After observing the speed differential on my 200 node cluster between 
the fast and slow nodes as seen in HADOOP-253, I wanted to try running 
more smaller reduces. So instead of the default 400 reduces, which 
could all start at the beginning of execution, I used 700 instead. This 
means that all of the nodes run at least 2 reduces and the fastest 150 
nodes run an additional 2 reduces each.  Clearly, in a case where all 
of the nodes are well balanced, that will lose because the second round 
of data shuffling doesn't overlap the maps. However, in the presence of 
failures or uneven hardware, it will be a win.

That brought down my run time on sorting my 2010 gigabyte dataset from 
8.5 hours to 6.6 hours. For those of you who are keeping score, that 
means that at the start of the month the sort benchmark was taking 47 
hours and is now taking 6.6 hours on the same hardware.

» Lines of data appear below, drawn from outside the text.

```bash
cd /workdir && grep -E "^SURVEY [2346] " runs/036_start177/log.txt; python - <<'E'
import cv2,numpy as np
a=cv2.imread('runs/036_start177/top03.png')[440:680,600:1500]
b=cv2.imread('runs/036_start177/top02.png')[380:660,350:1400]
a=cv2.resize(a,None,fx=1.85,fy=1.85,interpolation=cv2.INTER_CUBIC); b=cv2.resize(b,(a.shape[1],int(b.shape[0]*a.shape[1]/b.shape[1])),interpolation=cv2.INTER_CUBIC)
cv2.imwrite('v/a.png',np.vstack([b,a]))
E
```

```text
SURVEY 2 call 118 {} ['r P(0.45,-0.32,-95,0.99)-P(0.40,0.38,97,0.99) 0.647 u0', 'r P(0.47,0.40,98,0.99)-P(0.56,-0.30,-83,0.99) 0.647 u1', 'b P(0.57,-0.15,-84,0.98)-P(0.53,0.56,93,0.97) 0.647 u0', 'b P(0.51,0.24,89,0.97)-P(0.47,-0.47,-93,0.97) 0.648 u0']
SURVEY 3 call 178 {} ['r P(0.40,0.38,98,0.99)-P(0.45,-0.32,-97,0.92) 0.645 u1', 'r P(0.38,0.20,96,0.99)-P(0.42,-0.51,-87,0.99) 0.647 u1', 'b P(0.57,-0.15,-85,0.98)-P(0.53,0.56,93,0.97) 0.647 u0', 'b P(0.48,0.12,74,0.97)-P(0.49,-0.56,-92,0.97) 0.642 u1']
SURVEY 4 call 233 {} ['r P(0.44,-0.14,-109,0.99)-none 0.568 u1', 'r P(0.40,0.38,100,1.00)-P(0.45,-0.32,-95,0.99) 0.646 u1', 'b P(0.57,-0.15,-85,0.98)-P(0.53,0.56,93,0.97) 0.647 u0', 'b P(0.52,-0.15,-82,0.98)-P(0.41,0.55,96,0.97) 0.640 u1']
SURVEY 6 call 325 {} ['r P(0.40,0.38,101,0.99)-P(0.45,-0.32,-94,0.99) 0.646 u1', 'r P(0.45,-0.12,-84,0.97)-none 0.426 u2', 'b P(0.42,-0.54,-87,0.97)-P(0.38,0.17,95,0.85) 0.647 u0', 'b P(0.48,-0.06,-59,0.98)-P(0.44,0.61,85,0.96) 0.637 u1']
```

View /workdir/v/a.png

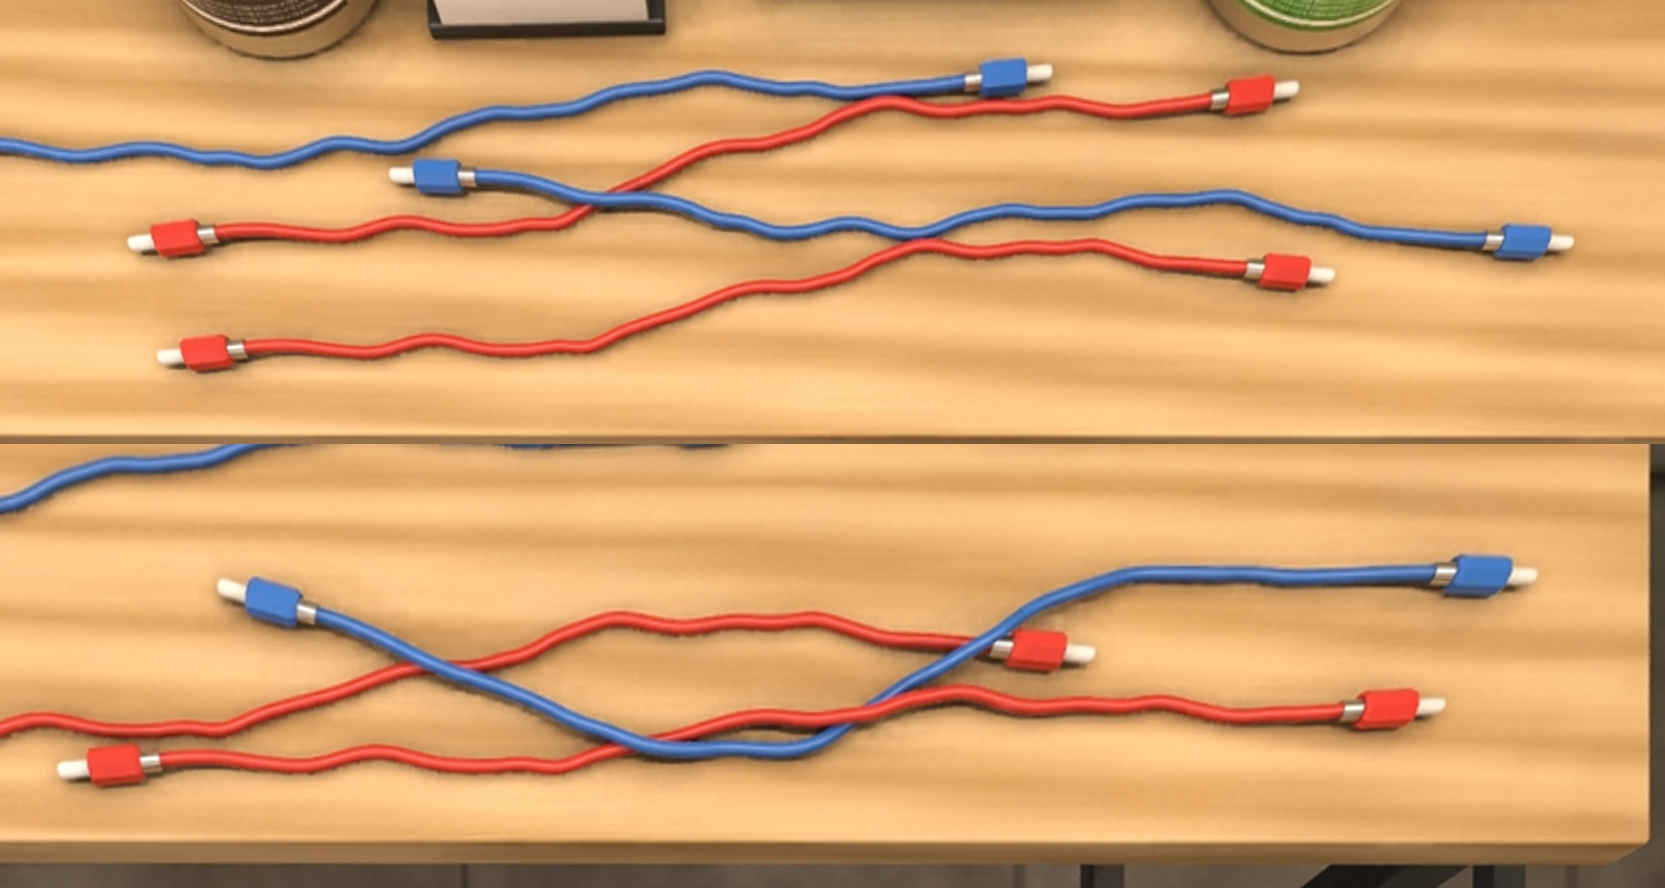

Note that it would have also made sense to double the block size on the 
inputs, so that the size of data on each of the M*R data paths stays 
constant, but I wanted to try the changes independently. As for my 
other config choices, the only non-default ones are:

dfs.block.size=134217728
io.sort.factor=100
io.file.buffer.size=65536
mapred.reduce.parallel.copies=10

I'm also looking forward to trying out Ben Reed's patches to reduce the 
number of trips to disk in the reduces.